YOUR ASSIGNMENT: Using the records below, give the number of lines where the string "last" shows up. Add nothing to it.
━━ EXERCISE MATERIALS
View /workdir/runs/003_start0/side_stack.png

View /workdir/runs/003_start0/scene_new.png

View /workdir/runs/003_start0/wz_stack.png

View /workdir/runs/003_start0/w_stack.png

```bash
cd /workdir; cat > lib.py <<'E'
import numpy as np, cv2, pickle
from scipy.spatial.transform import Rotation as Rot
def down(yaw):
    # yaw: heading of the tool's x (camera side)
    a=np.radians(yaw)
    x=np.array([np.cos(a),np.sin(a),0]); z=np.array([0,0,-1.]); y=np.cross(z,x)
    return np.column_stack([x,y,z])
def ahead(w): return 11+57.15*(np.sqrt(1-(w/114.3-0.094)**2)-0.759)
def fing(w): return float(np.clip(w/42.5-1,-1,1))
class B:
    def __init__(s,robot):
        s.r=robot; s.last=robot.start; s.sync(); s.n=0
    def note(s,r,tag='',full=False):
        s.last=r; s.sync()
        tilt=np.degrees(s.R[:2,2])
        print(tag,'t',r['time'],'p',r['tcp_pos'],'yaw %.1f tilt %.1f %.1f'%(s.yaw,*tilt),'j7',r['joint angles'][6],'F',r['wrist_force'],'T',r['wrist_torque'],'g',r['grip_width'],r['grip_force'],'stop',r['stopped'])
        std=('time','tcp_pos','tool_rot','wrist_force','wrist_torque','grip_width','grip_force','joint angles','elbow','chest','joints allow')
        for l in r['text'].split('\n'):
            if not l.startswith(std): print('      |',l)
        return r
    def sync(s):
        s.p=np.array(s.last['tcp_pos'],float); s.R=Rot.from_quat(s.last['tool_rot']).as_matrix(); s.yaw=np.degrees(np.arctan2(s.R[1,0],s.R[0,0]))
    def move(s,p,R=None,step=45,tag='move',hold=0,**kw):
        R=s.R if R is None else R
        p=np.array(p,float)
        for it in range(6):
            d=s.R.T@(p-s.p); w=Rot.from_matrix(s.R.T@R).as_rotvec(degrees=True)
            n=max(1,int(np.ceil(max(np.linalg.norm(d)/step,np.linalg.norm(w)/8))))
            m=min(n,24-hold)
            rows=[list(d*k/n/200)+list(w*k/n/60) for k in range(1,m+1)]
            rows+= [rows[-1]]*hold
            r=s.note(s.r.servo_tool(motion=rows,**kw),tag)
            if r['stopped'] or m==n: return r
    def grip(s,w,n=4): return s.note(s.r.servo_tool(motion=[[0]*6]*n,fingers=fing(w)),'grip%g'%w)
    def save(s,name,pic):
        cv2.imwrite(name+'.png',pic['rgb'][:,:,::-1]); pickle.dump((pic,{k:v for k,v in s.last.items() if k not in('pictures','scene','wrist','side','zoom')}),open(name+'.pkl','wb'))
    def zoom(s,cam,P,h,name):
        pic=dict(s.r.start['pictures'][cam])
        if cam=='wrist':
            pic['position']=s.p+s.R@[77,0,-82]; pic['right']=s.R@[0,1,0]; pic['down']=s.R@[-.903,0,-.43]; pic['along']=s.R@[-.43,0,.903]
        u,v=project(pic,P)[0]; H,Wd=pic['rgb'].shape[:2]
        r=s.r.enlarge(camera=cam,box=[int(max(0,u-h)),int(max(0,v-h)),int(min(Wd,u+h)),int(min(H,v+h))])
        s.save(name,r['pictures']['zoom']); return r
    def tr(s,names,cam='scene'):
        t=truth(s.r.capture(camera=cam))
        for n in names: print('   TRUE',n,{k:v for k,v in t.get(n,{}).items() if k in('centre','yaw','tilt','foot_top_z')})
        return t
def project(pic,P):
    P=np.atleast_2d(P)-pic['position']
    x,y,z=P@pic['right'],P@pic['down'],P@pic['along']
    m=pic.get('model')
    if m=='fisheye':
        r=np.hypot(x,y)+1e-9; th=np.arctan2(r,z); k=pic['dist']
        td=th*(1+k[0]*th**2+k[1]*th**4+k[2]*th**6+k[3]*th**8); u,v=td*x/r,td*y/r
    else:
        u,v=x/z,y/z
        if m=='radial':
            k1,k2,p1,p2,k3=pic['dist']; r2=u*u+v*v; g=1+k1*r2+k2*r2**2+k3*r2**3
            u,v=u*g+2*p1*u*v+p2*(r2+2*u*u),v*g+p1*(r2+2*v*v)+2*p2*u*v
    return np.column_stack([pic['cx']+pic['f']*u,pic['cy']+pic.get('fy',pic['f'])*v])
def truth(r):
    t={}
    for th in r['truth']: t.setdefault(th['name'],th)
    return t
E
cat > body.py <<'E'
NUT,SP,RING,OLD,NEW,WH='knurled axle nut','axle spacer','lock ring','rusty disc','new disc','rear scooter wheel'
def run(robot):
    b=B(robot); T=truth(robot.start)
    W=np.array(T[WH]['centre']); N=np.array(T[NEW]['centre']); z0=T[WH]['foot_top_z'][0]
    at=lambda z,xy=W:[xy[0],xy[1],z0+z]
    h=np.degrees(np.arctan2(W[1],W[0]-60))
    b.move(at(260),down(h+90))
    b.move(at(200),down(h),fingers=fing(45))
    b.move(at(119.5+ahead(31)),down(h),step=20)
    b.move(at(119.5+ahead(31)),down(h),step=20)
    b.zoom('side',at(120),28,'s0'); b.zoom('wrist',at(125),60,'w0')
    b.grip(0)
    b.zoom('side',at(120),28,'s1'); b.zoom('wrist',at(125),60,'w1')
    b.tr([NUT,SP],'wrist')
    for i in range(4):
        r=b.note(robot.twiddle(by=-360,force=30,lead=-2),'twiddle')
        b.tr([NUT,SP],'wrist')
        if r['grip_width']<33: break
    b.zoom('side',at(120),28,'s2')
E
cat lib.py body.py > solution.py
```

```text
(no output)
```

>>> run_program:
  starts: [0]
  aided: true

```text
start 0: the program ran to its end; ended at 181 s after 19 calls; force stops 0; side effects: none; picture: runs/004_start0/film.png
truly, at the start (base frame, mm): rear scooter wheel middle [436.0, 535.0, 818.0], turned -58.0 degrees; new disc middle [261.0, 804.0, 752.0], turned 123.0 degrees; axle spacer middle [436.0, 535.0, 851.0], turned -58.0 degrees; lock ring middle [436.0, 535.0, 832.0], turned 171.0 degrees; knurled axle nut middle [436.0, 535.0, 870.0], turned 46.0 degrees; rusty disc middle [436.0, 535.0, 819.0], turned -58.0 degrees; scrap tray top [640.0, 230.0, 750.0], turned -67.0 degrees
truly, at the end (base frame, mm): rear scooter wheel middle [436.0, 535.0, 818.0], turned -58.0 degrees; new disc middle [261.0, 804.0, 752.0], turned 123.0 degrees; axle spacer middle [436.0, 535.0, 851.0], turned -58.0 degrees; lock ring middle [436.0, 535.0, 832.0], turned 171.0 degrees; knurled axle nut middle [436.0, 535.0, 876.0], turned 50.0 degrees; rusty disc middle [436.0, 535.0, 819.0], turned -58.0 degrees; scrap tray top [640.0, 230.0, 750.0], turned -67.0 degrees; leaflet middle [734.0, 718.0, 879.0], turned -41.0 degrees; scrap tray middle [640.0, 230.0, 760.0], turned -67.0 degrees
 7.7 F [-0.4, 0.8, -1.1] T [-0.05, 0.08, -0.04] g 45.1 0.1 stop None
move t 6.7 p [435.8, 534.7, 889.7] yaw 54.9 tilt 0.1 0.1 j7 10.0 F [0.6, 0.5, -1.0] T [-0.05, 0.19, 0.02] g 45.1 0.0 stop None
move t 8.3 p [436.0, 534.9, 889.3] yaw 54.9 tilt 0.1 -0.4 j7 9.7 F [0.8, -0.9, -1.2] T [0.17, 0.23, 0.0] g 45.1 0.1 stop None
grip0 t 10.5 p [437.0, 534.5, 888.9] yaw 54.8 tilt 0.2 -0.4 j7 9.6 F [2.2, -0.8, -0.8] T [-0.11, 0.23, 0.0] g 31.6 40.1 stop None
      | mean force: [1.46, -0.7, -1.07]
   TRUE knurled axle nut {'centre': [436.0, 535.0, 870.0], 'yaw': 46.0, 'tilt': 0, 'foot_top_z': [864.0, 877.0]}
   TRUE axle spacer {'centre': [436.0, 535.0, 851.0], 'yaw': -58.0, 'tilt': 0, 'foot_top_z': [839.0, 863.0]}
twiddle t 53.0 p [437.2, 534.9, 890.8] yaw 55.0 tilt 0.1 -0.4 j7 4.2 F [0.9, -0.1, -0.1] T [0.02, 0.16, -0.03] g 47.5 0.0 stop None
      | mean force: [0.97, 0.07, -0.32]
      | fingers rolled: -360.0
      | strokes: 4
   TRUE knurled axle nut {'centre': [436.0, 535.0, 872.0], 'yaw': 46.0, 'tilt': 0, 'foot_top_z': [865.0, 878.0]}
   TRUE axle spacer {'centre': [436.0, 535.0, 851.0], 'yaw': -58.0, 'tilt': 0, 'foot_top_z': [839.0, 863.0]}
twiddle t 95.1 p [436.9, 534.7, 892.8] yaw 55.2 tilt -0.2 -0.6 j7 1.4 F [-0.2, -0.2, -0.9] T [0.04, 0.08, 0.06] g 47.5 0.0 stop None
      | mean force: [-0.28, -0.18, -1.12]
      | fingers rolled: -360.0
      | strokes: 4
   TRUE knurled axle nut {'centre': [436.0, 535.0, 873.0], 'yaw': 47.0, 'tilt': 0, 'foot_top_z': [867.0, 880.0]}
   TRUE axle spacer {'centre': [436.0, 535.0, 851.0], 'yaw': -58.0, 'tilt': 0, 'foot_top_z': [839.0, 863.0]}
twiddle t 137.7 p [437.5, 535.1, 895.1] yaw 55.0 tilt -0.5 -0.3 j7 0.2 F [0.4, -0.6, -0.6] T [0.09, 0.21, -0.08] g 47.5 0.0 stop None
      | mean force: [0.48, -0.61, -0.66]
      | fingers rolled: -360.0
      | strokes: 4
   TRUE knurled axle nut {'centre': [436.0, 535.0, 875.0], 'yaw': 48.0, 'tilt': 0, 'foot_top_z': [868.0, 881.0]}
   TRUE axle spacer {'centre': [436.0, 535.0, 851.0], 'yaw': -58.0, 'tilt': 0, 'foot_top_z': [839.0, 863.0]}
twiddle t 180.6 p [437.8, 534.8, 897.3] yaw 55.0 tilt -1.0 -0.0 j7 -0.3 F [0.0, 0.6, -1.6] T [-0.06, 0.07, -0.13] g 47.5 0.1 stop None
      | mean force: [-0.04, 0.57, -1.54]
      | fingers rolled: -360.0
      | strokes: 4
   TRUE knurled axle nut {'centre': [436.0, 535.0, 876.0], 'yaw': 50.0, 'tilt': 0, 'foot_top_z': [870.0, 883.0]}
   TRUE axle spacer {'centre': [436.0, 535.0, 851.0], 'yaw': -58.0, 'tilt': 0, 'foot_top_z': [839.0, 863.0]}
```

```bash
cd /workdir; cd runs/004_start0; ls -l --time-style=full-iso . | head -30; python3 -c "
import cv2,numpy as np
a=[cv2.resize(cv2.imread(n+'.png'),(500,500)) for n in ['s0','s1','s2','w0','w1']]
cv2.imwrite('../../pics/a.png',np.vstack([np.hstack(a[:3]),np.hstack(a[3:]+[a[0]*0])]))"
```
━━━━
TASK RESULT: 4